“Harry, Harry, save the old man!”
Harry turned, saw, and fired his pistol point-blank in the rioter’s face. In the same instant, with a horror that stifled the cry of warning in her throat, Diana saw Lionel, with livid countenance of fury, advancing upon the young man, his broken sword drawn back like a dagger for the thrust. But even as she found voice, all was over: one whose love had been swifter than hers had flung himself between the steel and its aim. Then all was a swirl of confusion. She saw Harry draw his sword from Lionel’s fallen body, fling it from him, and rush with a deep cry of anguish to the tall, white-headed man who yet stood erect, smiling, but with a face of terrible pallor.

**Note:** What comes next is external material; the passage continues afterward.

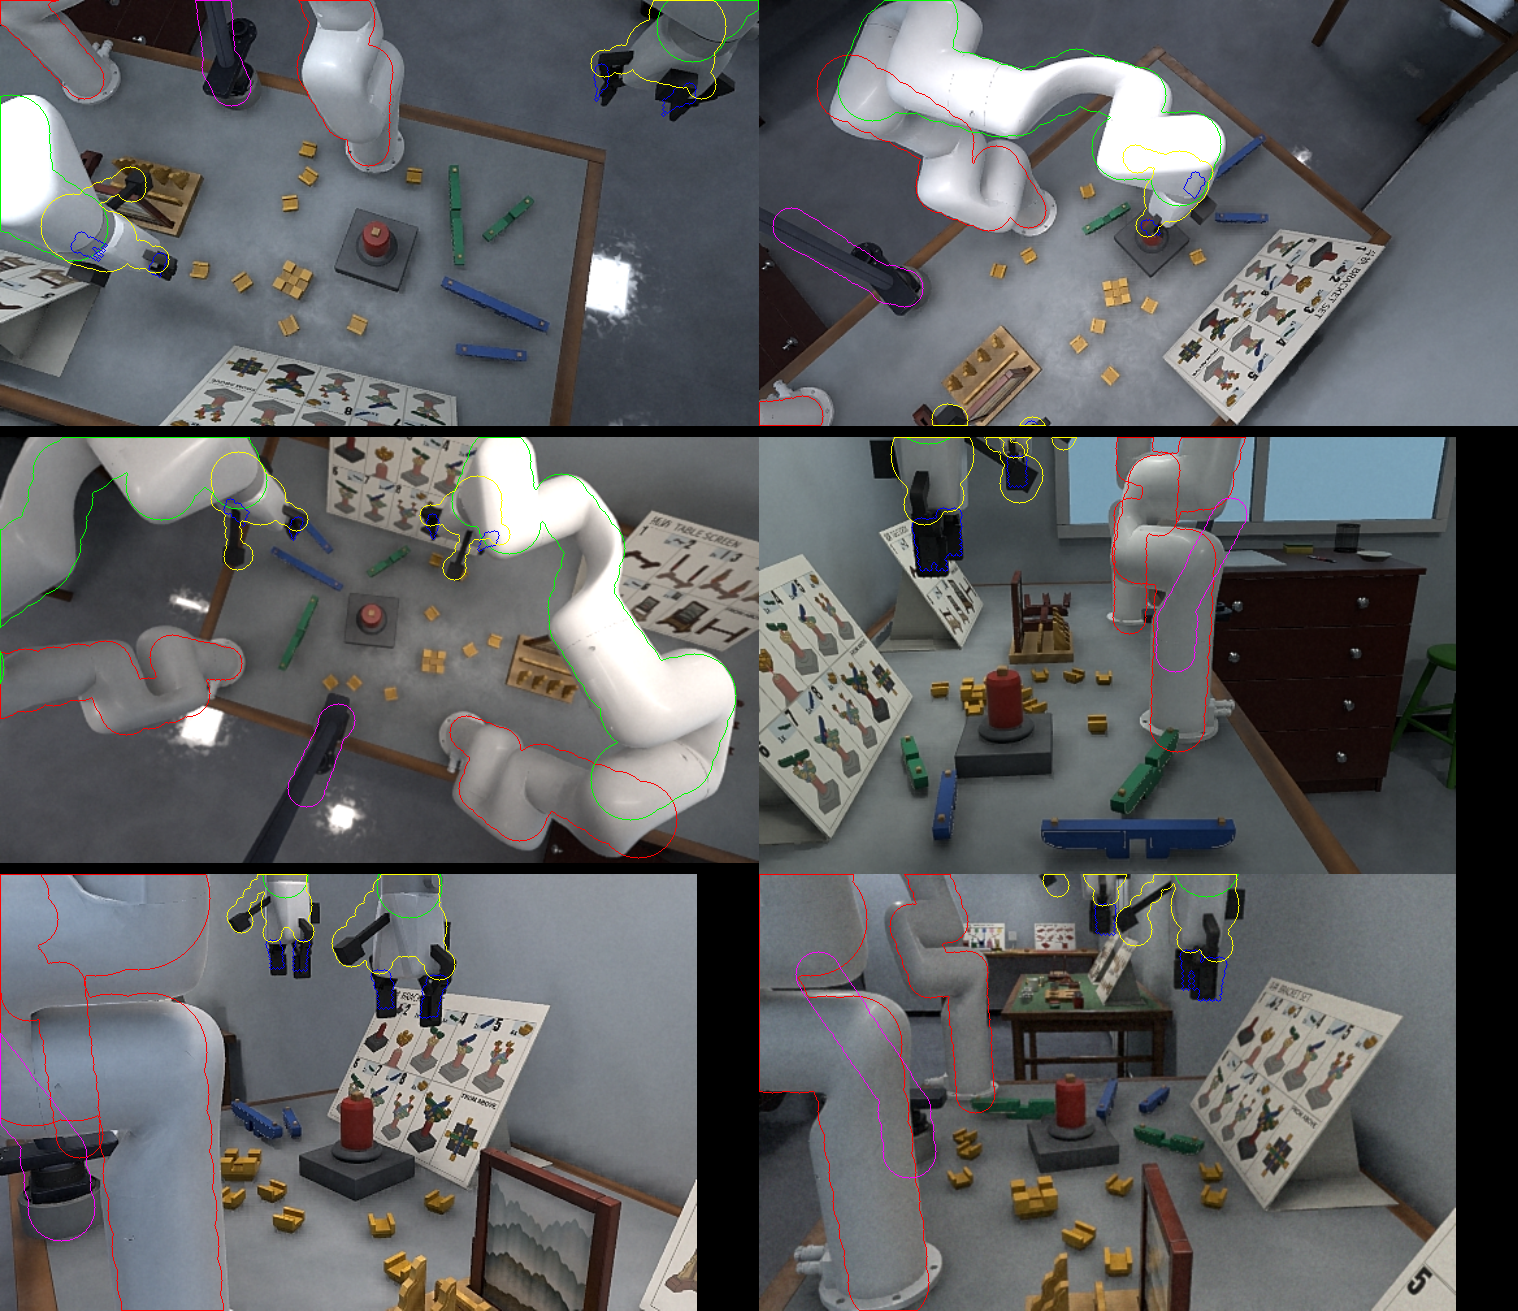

She looked again; and, as if the blast of a mighty wind had torn the mists from her eyes, she knew him. The old man she had called him: it was Lord Rockhurst himself.
And now it became clear to her that he was wounded, and grievously. Though he still stood, he was supported on one side by his son; on the other by a grey-bearded yeoman who, seeing his leader struck, had worked his way to him with great strides, through the mob of soldiers and rioters struggling at the door.
“Sir,” he was saying, “this is the weight of a dead man.”
“Ah, no!” cried the son. “For God’s sake, look to the wound! O God!—the sword, to the very hilt!”
Rockhurst came back from his far-smiling contemplation to forbid the hand that would have plucked the broken sword from his side.
“Touch it not yet, Sergeant Bracy. When you draw it, you draw my life with it.”
“He’s sped, Master Harry,” whispered Bracy, and his face began to work.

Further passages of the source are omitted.